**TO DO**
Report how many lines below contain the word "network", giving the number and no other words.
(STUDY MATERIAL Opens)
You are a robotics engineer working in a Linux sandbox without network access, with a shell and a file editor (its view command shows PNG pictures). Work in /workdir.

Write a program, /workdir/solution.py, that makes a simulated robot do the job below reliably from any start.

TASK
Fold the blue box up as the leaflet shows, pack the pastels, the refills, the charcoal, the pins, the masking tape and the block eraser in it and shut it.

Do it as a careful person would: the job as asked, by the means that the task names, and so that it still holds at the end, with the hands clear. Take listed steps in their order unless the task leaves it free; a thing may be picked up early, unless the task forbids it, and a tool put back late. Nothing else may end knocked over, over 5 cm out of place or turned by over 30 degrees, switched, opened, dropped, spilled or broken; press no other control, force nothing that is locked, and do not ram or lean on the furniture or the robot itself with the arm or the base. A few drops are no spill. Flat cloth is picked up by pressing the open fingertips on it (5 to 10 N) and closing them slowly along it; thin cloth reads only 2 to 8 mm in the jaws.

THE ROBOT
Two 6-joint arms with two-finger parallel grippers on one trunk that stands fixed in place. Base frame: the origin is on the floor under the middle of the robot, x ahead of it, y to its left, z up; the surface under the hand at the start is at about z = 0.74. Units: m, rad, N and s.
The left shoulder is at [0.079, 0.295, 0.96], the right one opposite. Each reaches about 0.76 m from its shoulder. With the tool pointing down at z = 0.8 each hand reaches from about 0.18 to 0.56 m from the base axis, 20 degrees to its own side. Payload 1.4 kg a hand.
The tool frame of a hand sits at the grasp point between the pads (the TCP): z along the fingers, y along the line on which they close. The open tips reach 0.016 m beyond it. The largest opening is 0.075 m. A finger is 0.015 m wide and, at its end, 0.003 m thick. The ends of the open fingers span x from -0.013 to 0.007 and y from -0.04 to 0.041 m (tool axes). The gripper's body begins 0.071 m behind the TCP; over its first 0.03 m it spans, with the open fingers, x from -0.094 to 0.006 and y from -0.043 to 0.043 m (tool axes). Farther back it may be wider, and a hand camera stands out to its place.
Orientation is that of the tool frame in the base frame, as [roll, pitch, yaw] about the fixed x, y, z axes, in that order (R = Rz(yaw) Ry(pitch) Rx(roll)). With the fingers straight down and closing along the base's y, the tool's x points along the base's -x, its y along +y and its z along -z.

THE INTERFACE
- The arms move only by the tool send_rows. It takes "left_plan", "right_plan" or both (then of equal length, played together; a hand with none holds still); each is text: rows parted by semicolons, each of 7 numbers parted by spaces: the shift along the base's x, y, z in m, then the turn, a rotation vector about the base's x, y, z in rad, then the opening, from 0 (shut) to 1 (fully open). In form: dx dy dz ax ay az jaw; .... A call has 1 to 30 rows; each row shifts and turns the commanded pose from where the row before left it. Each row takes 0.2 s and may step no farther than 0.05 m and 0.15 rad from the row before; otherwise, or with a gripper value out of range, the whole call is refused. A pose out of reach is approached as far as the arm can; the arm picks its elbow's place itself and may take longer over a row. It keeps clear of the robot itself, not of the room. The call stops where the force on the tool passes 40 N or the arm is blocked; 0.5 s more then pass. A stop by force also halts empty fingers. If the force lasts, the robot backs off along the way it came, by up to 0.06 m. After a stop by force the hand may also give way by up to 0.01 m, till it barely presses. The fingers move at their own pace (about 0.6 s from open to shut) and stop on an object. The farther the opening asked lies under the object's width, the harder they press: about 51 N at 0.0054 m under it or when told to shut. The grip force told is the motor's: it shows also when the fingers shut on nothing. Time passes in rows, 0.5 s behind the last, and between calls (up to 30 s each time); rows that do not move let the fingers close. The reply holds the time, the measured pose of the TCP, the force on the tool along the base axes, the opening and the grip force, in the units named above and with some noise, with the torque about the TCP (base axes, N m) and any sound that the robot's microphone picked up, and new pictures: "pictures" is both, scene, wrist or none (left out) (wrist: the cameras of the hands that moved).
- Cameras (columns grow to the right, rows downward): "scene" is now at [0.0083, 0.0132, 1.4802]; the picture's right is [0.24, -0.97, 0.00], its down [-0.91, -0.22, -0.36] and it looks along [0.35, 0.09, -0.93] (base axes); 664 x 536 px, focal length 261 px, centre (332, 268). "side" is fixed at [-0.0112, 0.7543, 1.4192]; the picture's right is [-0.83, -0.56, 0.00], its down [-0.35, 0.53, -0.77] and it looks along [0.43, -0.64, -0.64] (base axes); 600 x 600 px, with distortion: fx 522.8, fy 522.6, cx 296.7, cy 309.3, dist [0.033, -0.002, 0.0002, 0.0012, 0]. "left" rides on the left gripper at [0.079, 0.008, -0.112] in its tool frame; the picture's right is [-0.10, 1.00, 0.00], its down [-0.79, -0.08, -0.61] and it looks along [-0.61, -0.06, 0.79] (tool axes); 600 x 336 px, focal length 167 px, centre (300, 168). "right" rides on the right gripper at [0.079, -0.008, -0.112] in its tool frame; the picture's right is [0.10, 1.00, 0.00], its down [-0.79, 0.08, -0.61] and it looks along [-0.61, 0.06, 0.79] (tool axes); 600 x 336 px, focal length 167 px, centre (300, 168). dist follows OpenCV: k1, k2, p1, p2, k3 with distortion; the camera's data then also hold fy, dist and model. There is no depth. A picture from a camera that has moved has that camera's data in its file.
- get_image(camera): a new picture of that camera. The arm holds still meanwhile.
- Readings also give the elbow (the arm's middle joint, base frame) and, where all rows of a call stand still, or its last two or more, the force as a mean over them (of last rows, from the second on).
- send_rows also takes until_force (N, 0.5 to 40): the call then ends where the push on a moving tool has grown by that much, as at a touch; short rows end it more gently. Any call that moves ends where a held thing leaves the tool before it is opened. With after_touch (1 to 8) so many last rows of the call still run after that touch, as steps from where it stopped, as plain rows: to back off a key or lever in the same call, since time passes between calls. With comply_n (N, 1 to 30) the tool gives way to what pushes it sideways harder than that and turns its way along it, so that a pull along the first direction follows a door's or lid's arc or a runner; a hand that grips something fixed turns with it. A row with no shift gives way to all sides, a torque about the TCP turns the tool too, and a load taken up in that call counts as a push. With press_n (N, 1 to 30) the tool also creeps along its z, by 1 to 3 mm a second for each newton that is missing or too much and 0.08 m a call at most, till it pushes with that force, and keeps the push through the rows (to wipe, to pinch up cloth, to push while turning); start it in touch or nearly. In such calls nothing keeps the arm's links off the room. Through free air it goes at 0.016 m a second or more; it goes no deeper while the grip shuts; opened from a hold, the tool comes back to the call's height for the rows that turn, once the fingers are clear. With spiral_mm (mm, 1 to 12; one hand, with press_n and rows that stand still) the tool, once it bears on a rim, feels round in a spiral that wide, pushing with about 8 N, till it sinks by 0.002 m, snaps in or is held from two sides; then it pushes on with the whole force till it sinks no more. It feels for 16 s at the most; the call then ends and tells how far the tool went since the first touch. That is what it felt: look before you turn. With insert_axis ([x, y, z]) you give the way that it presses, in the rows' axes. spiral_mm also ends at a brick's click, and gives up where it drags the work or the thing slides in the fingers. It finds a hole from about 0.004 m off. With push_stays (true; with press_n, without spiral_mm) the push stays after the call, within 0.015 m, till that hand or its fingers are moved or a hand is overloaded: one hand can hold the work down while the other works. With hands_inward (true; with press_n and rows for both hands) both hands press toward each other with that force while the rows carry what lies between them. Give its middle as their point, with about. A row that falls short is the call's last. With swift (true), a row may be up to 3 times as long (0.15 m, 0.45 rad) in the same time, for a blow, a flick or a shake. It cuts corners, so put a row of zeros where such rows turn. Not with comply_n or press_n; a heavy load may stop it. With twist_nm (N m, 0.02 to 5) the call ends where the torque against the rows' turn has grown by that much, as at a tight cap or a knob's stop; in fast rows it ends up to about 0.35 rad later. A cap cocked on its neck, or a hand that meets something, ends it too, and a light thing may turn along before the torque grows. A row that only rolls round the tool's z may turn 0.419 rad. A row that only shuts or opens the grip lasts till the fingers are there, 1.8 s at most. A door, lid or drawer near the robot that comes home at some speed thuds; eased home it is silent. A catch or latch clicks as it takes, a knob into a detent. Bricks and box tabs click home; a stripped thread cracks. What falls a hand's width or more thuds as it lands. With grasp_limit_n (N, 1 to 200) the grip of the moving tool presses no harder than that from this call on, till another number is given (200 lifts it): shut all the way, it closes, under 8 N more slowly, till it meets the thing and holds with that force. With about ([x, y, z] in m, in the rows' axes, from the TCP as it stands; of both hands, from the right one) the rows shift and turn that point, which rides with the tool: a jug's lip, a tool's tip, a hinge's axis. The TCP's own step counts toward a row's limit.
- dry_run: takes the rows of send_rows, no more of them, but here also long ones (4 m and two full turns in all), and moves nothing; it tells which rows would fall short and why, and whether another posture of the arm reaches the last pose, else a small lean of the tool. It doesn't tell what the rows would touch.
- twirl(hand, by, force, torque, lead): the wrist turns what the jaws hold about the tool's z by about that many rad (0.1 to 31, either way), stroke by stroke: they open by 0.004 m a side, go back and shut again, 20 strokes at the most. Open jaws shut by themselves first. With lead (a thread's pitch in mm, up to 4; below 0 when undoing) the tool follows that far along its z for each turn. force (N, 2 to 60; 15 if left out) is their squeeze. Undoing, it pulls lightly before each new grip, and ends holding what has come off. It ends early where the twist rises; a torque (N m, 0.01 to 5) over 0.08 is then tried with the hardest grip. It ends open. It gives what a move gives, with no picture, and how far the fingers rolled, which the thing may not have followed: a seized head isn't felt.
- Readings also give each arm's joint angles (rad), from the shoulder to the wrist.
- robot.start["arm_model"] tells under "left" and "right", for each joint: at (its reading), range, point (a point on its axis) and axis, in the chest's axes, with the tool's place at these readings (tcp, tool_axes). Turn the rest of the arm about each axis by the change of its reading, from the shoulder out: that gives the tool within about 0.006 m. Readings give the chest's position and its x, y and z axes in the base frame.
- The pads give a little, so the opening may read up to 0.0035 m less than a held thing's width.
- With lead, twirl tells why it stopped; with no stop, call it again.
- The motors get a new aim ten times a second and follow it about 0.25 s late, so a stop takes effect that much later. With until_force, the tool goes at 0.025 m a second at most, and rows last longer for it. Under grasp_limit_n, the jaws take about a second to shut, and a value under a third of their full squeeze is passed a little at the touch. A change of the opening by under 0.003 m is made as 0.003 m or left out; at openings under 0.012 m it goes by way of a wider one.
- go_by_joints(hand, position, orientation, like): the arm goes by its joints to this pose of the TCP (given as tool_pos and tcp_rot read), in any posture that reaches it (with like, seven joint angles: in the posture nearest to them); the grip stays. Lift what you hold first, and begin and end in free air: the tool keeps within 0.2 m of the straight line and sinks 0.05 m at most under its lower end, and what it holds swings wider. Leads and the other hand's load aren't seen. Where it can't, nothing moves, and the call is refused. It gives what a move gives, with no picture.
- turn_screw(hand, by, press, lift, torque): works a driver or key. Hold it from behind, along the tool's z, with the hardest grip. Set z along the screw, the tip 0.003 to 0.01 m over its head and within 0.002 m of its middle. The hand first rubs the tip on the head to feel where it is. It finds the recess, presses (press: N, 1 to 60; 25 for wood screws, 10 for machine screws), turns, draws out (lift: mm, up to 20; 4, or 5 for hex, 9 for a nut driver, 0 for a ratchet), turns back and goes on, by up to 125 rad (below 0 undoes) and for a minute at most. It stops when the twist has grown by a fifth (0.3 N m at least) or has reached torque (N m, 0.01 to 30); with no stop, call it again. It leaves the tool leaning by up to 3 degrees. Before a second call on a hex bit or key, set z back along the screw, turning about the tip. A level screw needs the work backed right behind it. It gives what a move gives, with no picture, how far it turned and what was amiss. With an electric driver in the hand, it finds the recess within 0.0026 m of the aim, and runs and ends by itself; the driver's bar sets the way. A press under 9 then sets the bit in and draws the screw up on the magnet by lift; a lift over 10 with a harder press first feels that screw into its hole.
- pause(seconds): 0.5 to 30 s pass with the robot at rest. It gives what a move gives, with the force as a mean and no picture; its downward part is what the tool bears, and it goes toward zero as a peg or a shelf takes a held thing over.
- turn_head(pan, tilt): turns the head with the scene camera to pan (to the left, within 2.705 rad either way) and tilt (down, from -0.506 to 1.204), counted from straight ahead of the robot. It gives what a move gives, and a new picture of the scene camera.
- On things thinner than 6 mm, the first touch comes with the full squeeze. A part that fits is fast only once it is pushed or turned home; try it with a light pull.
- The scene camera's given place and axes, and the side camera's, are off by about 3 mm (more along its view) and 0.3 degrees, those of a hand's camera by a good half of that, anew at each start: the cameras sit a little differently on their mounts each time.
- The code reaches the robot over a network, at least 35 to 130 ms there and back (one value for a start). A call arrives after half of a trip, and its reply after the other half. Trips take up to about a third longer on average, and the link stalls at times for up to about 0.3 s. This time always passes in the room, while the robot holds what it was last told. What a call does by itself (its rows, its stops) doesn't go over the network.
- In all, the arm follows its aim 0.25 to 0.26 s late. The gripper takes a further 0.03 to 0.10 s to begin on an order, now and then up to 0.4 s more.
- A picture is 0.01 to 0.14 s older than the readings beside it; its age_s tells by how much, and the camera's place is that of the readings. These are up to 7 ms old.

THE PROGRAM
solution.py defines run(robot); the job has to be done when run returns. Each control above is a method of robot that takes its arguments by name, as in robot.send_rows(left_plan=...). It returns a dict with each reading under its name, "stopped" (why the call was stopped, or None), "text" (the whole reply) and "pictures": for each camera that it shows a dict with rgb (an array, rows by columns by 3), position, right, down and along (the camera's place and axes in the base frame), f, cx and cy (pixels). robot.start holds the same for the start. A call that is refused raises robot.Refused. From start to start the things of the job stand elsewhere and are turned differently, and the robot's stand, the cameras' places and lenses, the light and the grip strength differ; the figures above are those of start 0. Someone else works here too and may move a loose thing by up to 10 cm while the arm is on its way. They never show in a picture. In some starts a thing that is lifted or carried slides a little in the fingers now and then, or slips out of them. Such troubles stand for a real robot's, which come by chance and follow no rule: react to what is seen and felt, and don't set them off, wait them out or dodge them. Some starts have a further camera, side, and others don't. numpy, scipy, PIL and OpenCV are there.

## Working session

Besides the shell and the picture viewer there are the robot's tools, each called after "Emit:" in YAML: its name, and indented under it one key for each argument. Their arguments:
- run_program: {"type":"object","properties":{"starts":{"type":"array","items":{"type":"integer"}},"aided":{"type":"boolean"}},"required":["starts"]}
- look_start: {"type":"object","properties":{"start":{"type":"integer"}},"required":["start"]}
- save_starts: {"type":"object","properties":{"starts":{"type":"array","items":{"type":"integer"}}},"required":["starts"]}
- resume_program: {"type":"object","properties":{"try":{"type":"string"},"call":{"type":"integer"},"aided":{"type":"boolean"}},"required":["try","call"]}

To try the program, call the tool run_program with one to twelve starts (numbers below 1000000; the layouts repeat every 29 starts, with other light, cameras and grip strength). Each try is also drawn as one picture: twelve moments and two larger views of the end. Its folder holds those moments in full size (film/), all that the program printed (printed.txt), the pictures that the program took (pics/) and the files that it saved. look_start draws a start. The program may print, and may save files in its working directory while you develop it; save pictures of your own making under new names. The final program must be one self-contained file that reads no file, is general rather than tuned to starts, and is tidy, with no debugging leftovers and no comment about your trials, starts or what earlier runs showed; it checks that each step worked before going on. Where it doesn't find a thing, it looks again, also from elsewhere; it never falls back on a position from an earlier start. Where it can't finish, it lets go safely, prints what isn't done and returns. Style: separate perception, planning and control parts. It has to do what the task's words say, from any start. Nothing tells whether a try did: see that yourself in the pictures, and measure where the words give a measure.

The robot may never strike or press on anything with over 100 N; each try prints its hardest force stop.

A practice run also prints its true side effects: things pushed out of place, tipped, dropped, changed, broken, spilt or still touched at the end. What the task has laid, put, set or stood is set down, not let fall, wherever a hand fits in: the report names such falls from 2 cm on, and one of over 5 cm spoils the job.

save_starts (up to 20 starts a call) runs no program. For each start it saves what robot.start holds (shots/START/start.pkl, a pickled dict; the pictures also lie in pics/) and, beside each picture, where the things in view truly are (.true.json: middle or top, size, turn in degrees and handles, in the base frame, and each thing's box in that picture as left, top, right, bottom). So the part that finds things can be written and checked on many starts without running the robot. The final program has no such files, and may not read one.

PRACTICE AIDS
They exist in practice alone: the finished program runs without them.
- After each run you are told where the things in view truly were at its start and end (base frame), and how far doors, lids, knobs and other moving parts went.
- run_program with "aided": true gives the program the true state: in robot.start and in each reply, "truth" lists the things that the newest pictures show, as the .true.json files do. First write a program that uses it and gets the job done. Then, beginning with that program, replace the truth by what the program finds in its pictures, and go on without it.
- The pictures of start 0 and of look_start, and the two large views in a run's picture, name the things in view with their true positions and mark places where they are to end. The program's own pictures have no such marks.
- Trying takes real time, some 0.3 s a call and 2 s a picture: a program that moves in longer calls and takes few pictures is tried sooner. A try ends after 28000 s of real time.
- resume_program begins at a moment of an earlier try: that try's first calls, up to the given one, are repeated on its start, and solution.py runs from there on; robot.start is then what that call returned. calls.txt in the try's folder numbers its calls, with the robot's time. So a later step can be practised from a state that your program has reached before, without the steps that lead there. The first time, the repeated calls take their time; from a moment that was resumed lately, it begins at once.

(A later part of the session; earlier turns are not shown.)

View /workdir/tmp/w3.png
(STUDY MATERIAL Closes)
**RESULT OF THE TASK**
2